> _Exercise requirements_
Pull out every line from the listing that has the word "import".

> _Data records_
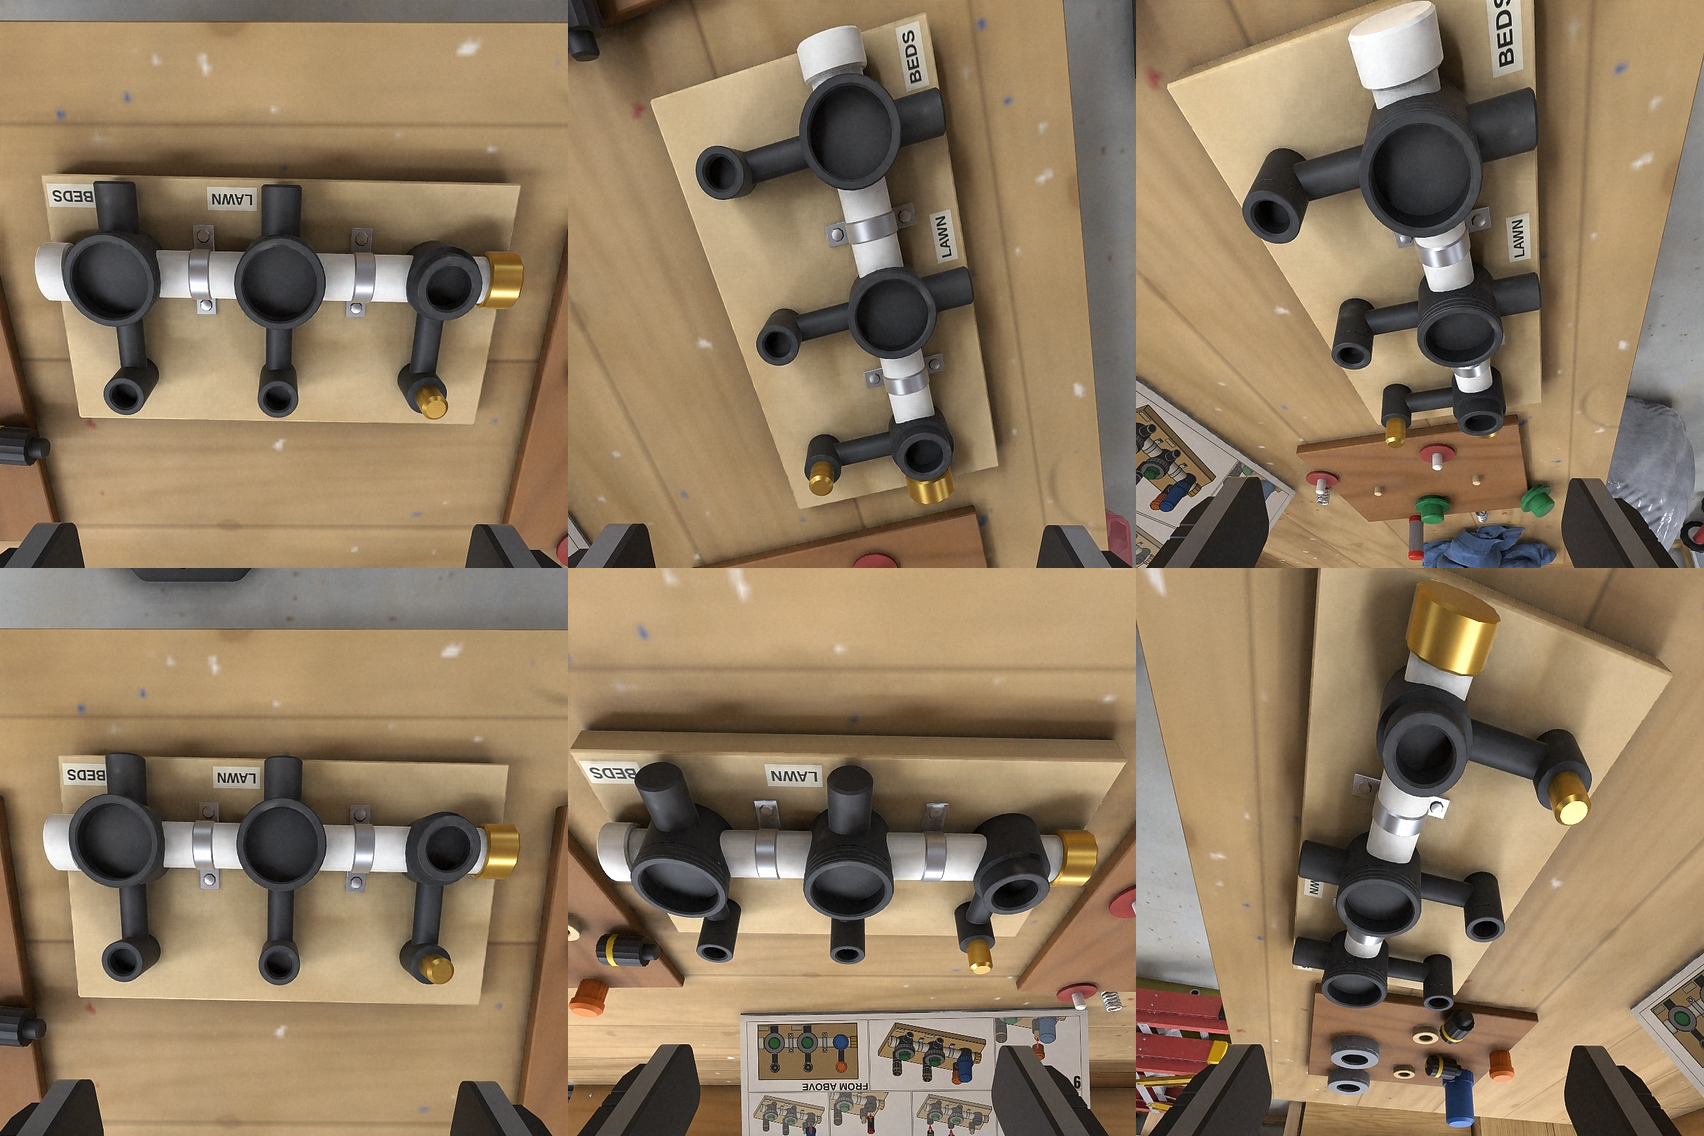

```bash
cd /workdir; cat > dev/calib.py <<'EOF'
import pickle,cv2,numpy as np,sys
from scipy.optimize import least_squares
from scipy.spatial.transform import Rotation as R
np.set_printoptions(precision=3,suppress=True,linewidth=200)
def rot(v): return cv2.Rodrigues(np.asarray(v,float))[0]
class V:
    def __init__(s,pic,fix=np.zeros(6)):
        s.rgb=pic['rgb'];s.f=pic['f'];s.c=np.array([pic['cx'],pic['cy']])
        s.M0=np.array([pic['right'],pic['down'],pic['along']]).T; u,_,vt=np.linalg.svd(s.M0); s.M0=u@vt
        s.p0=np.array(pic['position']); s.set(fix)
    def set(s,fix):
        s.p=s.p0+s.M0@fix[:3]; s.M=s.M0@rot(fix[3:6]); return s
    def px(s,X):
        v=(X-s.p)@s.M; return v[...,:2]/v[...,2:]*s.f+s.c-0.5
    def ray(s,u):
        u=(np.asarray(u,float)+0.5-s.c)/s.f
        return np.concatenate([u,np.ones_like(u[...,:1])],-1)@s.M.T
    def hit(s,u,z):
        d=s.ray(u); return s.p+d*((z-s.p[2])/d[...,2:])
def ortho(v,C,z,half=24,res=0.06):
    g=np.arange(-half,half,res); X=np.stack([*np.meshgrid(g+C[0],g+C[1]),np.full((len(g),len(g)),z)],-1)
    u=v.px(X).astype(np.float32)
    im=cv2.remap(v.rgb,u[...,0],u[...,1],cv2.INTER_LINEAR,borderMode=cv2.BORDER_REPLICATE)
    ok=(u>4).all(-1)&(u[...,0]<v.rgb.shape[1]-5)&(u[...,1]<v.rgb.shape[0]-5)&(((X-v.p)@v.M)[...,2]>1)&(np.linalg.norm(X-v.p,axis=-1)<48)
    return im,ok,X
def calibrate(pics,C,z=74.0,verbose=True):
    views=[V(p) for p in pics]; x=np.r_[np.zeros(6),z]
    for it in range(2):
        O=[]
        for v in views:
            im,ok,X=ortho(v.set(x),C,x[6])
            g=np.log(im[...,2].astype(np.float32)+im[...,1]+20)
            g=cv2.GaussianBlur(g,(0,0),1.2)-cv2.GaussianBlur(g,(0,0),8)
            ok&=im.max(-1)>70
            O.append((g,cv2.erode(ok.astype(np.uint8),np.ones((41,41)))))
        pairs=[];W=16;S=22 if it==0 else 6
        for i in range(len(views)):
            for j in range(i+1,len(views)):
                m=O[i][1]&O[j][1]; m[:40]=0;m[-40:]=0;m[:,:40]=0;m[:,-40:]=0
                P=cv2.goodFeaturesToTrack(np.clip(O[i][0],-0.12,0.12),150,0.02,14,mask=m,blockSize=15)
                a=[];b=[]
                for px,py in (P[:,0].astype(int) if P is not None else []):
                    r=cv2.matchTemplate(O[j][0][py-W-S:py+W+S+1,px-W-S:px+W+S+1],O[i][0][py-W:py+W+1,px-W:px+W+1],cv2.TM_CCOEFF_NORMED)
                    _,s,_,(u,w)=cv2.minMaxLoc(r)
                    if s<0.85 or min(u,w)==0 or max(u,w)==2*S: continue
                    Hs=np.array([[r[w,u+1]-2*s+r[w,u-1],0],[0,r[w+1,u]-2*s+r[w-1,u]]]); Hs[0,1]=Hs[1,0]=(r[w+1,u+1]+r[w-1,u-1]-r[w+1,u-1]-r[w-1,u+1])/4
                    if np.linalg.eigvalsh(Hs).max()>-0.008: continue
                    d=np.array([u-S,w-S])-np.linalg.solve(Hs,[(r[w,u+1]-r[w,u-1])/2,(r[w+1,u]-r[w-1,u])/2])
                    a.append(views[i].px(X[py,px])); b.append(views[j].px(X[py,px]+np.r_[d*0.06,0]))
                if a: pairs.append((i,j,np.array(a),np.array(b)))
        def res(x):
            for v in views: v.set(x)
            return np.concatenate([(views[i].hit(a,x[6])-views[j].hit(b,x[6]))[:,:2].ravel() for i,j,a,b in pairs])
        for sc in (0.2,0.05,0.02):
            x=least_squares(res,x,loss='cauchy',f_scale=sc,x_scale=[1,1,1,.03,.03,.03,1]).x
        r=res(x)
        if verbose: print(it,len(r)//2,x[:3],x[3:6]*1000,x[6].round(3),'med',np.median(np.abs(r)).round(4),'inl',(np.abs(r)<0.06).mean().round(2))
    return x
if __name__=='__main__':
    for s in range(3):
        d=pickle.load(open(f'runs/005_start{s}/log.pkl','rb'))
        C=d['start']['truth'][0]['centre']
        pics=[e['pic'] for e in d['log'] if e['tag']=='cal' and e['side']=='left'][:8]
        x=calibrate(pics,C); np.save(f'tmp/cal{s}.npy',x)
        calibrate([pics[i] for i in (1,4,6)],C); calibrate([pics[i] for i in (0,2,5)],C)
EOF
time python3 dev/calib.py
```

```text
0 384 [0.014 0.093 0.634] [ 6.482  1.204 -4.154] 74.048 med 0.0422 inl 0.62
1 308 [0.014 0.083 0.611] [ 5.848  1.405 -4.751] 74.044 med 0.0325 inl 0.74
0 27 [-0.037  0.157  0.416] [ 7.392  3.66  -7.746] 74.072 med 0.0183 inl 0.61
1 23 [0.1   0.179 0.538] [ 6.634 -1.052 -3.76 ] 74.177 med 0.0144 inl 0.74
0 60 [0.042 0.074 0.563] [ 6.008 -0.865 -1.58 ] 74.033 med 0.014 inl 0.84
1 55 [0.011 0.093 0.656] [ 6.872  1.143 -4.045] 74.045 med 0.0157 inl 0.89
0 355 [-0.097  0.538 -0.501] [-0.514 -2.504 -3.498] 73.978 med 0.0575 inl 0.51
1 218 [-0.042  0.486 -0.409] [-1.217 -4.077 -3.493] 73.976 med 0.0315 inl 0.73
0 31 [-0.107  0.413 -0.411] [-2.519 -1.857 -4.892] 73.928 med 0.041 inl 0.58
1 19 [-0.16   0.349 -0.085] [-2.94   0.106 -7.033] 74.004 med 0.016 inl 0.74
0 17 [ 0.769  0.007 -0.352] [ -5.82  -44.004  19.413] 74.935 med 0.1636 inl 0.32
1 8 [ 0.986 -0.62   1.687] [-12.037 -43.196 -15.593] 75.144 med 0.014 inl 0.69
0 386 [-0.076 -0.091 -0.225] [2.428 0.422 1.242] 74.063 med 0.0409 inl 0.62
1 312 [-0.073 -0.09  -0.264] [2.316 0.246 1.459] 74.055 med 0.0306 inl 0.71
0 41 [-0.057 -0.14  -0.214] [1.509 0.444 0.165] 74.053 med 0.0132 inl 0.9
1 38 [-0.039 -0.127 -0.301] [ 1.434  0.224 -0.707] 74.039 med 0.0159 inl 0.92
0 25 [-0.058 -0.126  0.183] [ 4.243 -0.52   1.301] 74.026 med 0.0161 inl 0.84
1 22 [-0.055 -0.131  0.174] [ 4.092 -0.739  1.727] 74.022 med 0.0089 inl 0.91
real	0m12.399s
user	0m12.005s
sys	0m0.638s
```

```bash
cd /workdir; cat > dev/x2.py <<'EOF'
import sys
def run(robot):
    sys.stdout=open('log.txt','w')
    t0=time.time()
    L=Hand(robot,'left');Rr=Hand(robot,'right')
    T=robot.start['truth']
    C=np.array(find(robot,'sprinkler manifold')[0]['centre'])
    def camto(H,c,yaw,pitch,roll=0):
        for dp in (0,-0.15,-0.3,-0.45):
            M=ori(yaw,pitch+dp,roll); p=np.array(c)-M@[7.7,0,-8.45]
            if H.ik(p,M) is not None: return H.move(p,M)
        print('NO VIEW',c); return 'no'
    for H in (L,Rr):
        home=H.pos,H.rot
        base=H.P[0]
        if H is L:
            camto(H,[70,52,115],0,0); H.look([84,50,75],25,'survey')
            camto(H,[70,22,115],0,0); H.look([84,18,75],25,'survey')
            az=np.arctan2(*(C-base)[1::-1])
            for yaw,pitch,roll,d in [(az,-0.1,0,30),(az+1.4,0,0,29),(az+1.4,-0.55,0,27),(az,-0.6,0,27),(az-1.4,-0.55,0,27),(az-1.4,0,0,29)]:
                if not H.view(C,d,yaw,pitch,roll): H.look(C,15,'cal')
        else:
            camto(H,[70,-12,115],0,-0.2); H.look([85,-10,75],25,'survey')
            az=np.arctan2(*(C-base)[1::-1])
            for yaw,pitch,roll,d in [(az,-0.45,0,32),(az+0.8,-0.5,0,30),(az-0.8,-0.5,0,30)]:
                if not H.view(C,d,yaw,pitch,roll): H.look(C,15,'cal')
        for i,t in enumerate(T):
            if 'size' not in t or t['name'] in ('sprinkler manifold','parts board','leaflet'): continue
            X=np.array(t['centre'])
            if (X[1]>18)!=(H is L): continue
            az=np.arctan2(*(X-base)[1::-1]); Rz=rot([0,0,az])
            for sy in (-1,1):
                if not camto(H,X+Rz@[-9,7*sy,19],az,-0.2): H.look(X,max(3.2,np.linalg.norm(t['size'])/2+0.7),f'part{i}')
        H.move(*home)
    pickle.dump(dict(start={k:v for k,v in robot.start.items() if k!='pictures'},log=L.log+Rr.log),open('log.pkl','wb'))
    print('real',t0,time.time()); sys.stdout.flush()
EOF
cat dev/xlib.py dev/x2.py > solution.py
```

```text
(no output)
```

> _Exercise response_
import pickle,cv2,numpy as np,sys
from scipy.optimize import least_squares
from scipy.spatial.transform import Rotation as R
import sys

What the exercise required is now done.